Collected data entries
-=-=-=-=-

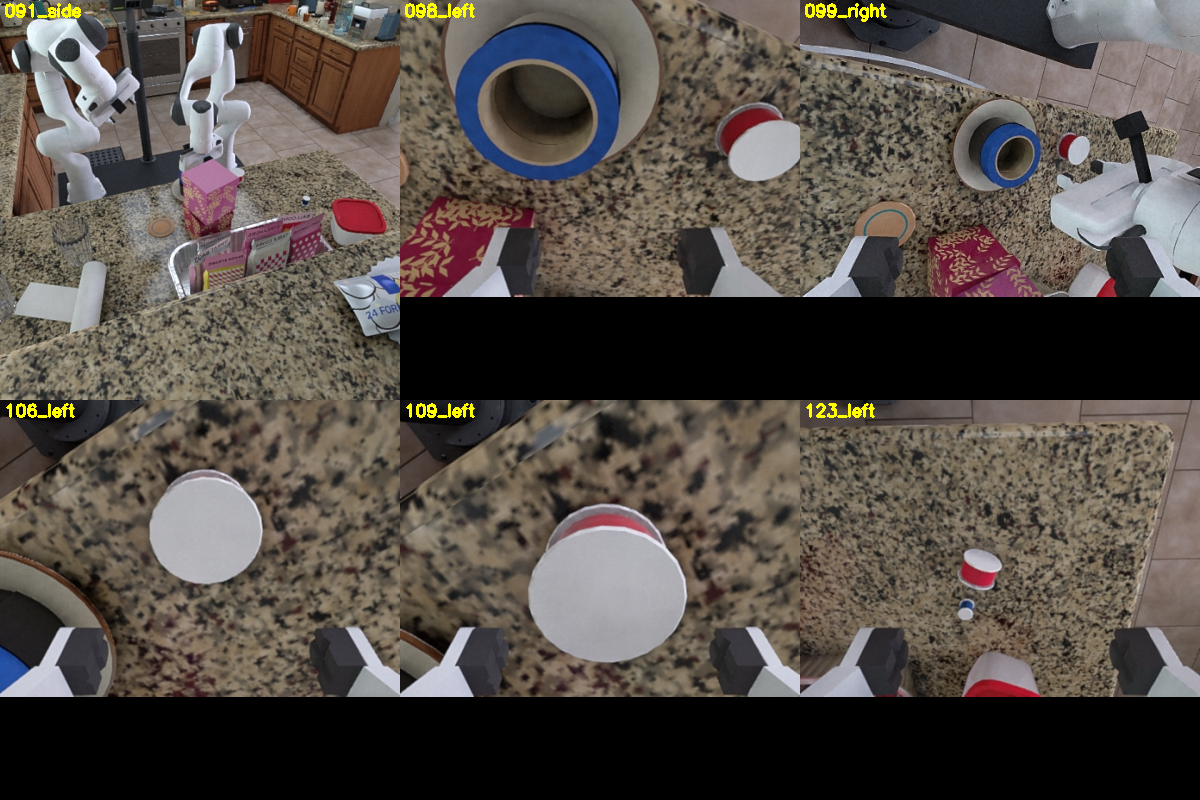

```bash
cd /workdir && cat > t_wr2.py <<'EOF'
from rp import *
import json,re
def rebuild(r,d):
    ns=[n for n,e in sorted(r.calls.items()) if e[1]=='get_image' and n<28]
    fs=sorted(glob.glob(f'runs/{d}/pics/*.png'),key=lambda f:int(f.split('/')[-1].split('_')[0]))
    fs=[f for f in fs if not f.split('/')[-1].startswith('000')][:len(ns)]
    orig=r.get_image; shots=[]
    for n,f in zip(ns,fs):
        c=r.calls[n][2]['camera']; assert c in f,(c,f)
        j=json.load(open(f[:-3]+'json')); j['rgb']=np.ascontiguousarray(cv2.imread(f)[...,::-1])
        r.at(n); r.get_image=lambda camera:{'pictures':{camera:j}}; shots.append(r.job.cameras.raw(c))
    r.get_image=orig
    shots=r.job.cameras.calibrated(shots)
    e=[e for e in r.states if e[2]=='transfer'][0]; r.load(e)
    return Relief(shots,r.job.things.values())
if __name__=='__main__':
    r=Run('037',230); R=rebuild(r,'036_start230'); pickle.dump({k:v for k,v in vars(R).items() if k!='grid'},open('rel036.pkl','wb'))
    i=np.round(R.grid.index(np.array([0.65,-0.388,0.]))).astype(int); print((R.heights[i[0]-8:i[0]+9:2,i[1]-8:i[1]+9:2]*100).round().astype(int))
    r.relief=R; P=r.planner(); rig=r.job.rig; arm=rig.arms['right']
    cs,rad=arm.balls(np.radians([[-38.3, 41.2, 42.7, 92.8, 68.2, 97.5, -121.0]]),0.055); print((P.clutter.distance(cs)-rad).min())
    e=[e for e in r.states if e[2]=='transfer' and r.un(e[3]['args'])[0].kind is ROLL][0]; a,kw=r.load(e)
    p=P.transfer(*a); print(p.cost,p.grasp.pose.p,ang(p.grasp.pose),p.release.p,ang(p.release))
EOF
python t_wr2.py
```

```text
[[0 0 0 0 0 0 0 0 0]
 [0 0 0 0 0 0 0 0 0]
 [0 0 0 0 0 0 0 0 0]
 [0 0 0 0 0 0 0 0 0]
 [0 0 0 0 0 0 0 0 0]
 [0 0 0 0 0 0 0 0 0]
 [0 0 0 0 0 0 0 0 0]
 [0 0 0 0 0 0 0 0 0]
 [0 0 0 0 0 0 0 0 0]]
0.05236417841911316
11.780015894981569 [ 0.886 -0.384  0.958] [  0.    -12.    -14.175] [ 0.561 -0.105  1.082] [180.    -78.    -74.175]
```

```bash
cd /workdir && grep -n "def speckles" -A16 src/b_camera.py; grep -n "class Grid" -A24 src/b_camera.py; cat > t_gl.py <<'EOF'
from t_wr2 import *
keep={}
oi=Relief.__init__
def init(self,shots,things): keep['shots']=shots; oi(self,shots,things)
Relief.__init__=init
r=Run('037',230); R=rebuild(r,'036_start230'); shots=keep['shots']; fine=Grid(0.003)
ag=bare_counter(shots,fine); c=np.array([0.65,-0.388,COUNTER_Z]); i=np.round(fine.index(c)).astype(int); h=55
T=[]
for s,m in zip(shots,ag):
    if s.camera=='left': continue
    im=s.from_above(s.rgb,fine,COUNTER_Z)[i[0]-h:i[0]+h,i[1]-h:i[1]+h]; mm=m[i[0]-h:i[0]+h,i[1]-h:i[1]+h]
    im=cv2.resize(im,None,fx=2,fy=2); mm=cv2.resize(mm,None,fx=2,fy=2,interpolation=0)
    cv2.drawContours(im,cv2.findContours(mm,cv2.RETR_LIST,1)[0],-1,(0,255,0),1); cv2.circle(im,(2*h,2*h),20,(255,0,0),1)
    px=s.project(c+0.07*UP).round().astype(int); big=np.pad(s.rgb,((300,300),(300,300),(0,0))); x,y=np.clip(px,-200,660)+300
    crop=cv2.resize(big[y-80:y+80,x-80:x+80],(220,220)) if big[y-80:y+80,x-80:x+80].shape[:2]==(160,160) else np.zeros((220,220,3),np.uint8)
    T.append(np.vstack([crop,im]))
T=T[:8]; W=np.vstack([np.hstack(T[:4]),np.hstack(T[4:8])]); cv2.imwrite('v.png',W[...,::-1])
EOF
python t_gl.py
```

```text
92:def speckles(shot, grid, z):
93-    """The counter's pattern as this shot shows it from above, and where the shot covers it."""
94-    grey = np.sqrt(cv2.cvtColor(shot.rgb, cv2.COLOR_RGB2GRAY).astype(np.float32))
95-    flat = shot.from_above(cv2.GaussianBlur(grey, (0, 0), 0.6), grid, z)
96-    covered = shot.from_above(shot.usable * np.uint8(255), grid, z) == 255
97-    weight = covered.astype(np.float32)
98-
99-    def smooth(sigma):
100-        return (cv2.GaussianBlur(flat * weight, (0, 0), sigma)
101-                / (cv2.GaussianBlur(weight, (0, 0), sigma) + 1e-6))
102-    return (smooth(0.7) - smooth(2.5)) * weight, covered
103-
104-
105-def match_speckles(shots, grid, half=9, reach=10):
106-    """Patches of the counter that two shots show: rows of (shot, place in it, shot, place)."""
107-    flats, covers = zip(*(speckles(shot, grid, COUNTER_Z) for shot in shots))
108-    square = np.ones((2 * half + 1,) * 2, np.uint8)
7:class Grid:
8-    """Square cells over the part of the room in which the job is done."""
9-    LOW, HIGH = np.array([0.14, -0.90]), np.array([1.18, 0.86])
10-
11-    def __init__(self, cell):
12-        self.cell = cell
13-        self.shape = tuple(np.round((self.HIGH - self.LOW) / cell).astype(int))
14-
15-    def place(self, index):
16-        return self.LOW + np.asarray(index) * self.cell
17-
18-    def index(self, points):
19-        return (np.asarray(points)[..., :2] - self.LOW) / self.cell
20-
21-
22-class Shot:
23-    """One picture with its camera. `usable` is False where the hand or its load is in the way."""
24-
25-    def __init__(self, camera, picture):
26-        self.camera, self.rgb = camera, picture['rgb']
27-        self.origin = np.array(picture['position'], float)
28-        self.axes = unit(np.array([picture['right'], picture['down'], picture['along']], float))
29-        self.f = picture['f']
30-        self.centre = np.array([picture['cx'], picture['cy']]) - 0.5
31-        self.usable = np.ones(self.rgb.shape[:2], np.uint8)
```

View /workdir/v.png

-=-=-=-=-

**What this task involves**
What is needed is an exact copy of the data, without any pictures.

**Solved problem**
```bash
cd /workdir && cat > t_wr2.py <<'EOF'
from rp import *
import json,re
def rebuild(r,d):
    ns=[n for n,e in sorted(r.calls.items()) if e[1]=='get_image' and n<28]
    fs=sorted(glob.glob(f'runs/{d}/pics/*.png'),key=lambda f:int(f.split('/')[-1].split('_')[0]))
    fs=[f for f in fs if not f.split('/')[-1].startswith('000')][:len(ns)]
    orig=r.get_image; shots=[]
    for n,f in zip(ns,fs):
        c=r.calls[n][2]['camera']; assert c in f,(c,f)
        j=json.load(open(f[:-3]+'json')); j['rgb']=np.ascontiguousarray(cv2.imread(f)[...,::-1])
        r.at(n); r.get_image=lambda camera:{'pictures':{camera:j}}; shots.append(r.job.cameras.raw(c))
    r.get_image=orig
    shots=r.job.cameras.calibrated(shots)
    e=[e for e in r.states if e[2]=='transfer'][0]; r.load(e)
    return Relief(shots,r.job.things.values())
if __name__=='__main__':
    r=Run('037',230); R=rebuild(r,'036_start230'); pickle.dump({k:v for k,v in vars(R).items() if k!='grid'},open('rel036.pkl','wb'))
    i=np.round(R.grid.index(np.array([0.65,-0.388,0.]))).astype(int); print((R.heights[i[0]-8:i[0]+9:2,i[1]-8:i[1]+9:2]*100).round().astype(int))
    r.relief=R; P=r.planner(); rig=r.job.rig; arm=rig.arms['right']
    cs,rad=arm.balls(np.radians([[-38.3, 41.2, 42.7, 92.8, 68.2, 97.5, -121.0]]),0.055); print((P.clutter.distance(cs)-rad).min())
    e=[e for e in r.states if e[2]=='transfer' and r.un(e[3]['args'])[0].kind is ROLL][0]; a,kw=r.load(e)
    p=P.transfer(*a); print(p.cost,p.grasp.pose.p,ang(p.grasp.pose),p.release.p,ang(p.release))
EOF
python t_wr2.py
```

```text
[[0 0 0 0 0 0 0 0 0]
 [0 0 0 0 0 0 0 0 0]
 [0 0 0 0 0 0 0 0 0]
 [0 0 0 0 0 0 0 0 0]
 [0 0 0 0 0 0 0 0 0]
 [0 0 0 0 0 0 0 0 0]
 [0 0 0 0 0 0 0 0 0]
 [0 0 0 0 0 0 0 0 0]
 [0 0 0 0 0 0 0 0 0]]
0.05236417841911316
11.780015894981569 [ 0.886 -0.384  0.958] [  0.    -12.    -14.175] [ 0.561 -0.105  1.082] [180.    -78.    -74.175]
```

```bash
cd /workdir && grep -n "def speckles" -A16 src/b_camera.py; grep -n "class Grid" -A24 src/b_camera.py; cat > t_gl.py <<'EOF'
from t_wr2 import *
keep={}
oi=Relief.__init__
def init(self,shots,things): keep['shots']=shots; oi(self,shots,things)
Relief.__init__=init
r=Run('037',230); R=rebuild(r,'036_start230'); shots=keep['shots']; fine=Grid(0.003)
ag=bare_counter(shots,fine); c=np.array([0.65,-0.388,COUNTER_Z]); i=np.round(fine.index(c)).astype(int); h=55
T=[]
for s,m in zip(shots,ag):
    if s.camera=='left': continue
    im=s.from_above(s.rgb,fine,COUNTER_Z)[i[0]-h:i[0]+h,i[1]-h:i[1]+h]; mm=m[i[0]-h:i[0]+h,i[1]-h:i[1]+h]
    im=cv2.resize(im,None,fx=2,fy=2); mm=cv2.resize(mm,None,fx=2,fy=2,interpolation=0)
    cv2.drawContours(im,cv2.findContours(mm,cv2.RETR_LIST,1)[0],-1,(0,255,0),1); cv2.circle(im,(2*h,2*h),20,(255,0,0),1)
    px=s.project(c+0.07*UP).round().astype(int); big=np.pad(s.rgb,((300,300),(300,300),(0,0))); x,y=np.clip(px,-200,660)+300
    crop=cv2.resize(big[y-80:y+80,x-80:x+80],(220,220)) if big[y-80:y+80,x-80:x+80].shape[:2]==(160,160) else np.zeros((220,220,3),np.uint8)
    T.append(np.vstack([crop,im]))
T=T[:8]; W=np.vstack([np.hstack(T[:4]),np.hstack(T[4:8])]); cv2.imwrite('v.png',W[...,::-1])
EOF
python t_gl.py
```

```text
92:def speckles(shot, grid, z):
93-    """The counter's pattern as this shot shows it from above, and where the shot covers it."""
94-    grey = np.sqrt(cv2.cvtColor(shot.rgb, cv2.COLOR_RGB2GRAY).astype(np.float32))
95-    flat = shot.from_above(cv2.GaussianBlur(grey, (0, 0), 0.6), grid, z)
96-    covered = shot.from_above(shot.usable * np.uint8(255), grid, z) == 255
97-    weight = covered.astype(np.float32)
98-
99-    def smooth(sigma):
100-        return (cv2.GaussianBlur(flat * weight, (0, 0), sigma)
101-                / (cv2.GaussianBlur(weight, (0, 0), sigma) + 1e-6))
102-    return (smooth(0.7) - smooth(2.5)) * weight, covered
103-
104-
105-def match_speckles(shots, grid, half=9, reach=10):
106-    """Patches of the counter that two shots show: rows of (shot, place in it, shot, place)."""
107-    flats, covers = zip(*(speckles(shot, grid, COUNTER_Z) for shot in shots))
108-    square = np.ones((2 * half + 1,) * 2, np.uint8)
7:class Grid:
8-    """Square cells over the part of the room in which the job is done."""
9-    LOW, HIGH = np.array([0.14, -0.90]), np.array([1.18, 0.86])
10-
11-    def __init__(self, cell):
12-        self.cell = cell
13-        self.shape = tuple(np.round((self.HIGH - self.LOW) / cell).astype(int))
14-
15-    def place(self, index):
16-        return self.LOW + np.asarray(index) * self.cell
17-
18-    def index(self, points):
19-        return (np.asarray(points)[..., :2] - self.LOW) / self.cell
20-
21-
22-class Shot:
23-    """One picture with its camera. `usable` is False where the hand or its load is in the way."""
24-
25-    def __init__(self, camera, picture):
26-        self.camera, self.rgb = camera, picture['rgb']
27-        self.origin = np.array(picture['position'], float)
28-        self.axes = unit(np.array([picture['right'], picture['down'], picture['along']], float))
29-        self.f = picture['f']
30-        self.centre = np.array([picture['cx'], picture['cy']]) - 0.5
31-        self.usable = np.ones(self.rgb.shape[:2], np.uint8)
```

View /workdir/v.png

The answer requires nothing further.